Sri Mulyani menjelaskan, ada penyesuaian besaran THR dan gaji ke-13 tahun ini, yaitu diberikan sebesar gaji dan pensiunan pokok ditambah tunjangan yang melekat pada gaji atau pensiunan pokok, tunjangan keluarga, tunjangan pangan, tunjangan jabatan.
"Dan, untuk tahun ini kita tambahkan 50 persen dari tunjangan kinerja per bulan bagi yang mendapatkan. Jadi lebih besar dari 2021," kata Menkeu dalam konferensi pers THR dan gaji ke-13, Sabtu (16/4/2022).
Sri Mulyani menjelaskan, dua tahun terakhir, 2020-2021, kebijakan THR dan gaji ke-13 dilakukan penyesuaian sesuai dengan fokus penanganan pandemi. Pada 2020, THR hanya diberikan kepada pejabat di bawah eselon 2 serta pensiunan, Besaran THR dan gaji ke-13 hanya berupa gaji pokok, tunjangan keluarga, dan jabatan.

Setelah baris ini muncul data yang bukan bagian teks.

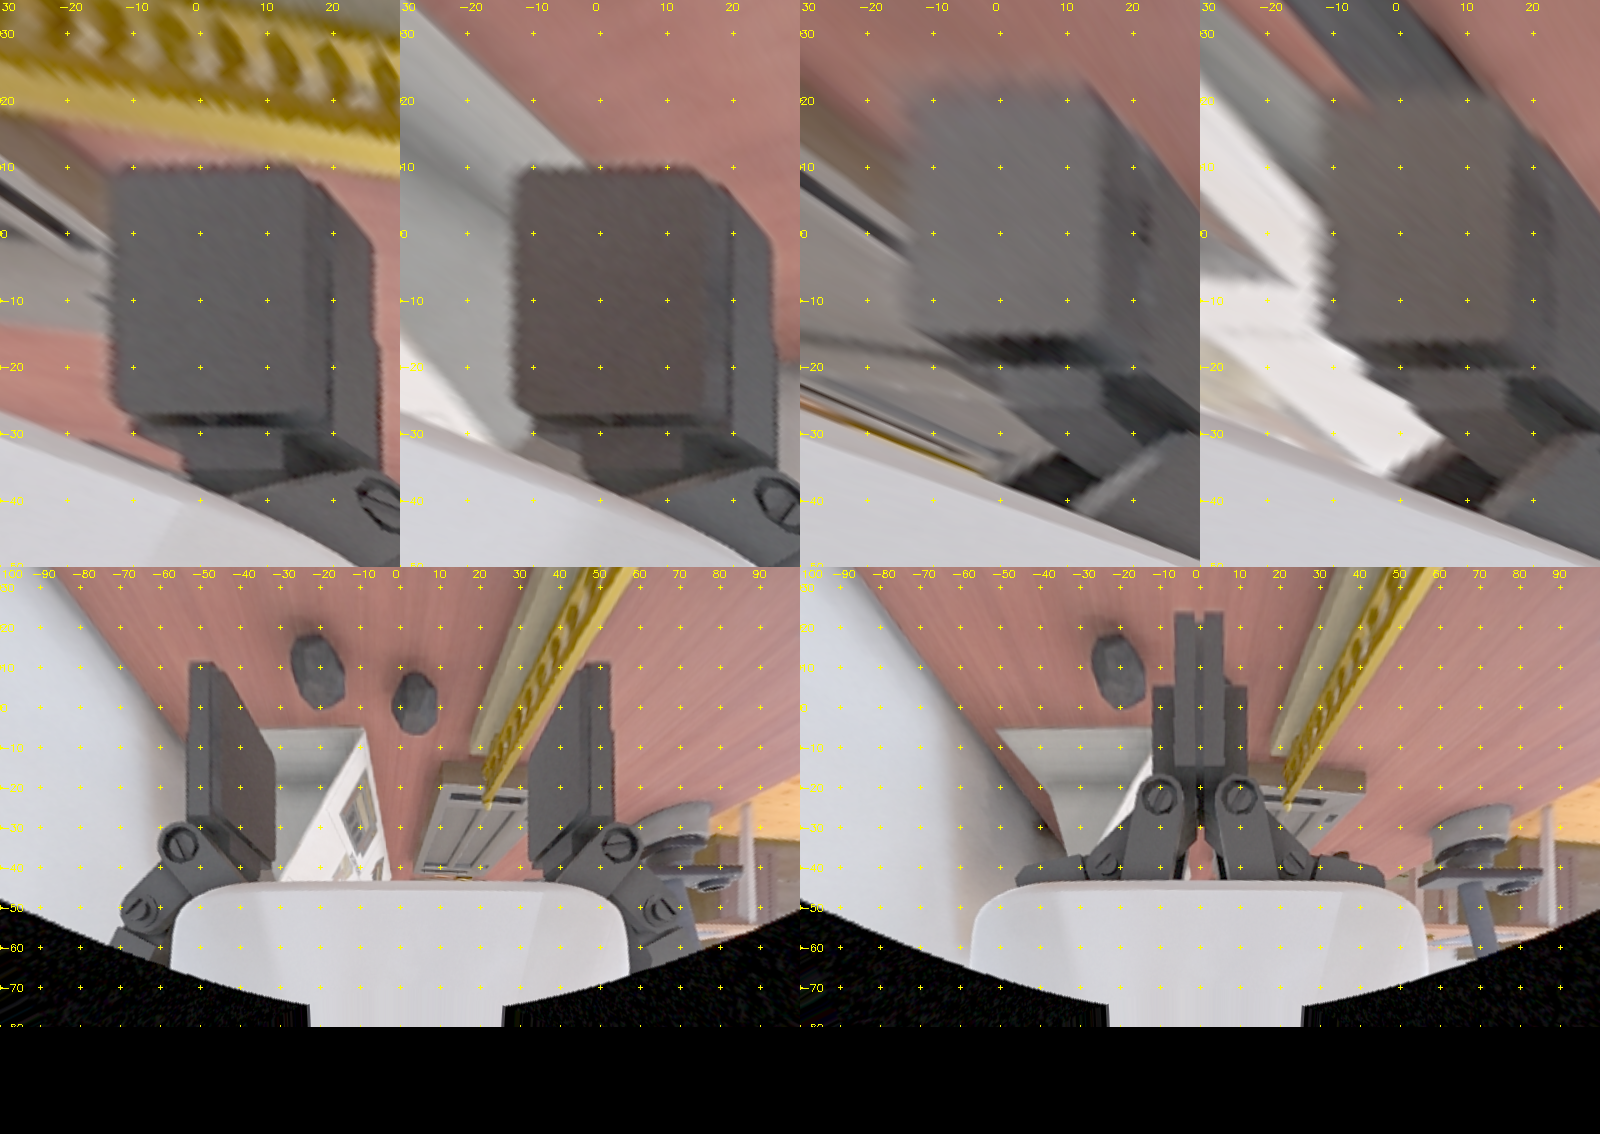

"Lalu, 2021 ancaman Covid masih berat, tetapi pemulihan ekonomi mulai berjalan dan kondisi APBN membaik. Oleh karena itu THR dan gaji ke-13 dibayarkan kepada seluruh aparatur negara dan pensiunan. Jadi THR tahun ini lebih besar (karena ada tambahan 50 persen tunjangan kinerja)," kata Sri Mulyani menjelaskan.
Sri Mulyani melanjutkan, ketentuan mengenai THR dan gaji ke-13 tahun ini yang tercantum dalam Peraturan Pemerintah (PP) 16/2022.
"THR 2022 diberikan kepada 1,8 juta pegawai ASN pusat, 3,7 juta pegawai ASN daerah, dan 3,3 juta pensiunan," jelasnya.
Alokasi anggaran THR telah diatur dalam APBN, dengan perincian sebagai berikut:
1. Kementerian/lembaga mendapatkan alokasi sebesar Rp 10,3 triliun untuk ASN pusat, TNI, dan Polri.
2. Dana Alokasi Umum (DAU) sekitar Rp 14 triliun untuk ASN daerah dan dapat ditambahkan dari APBD TA 2022 sesuai kemampuan fiskal masing-masing pemerintah daerah.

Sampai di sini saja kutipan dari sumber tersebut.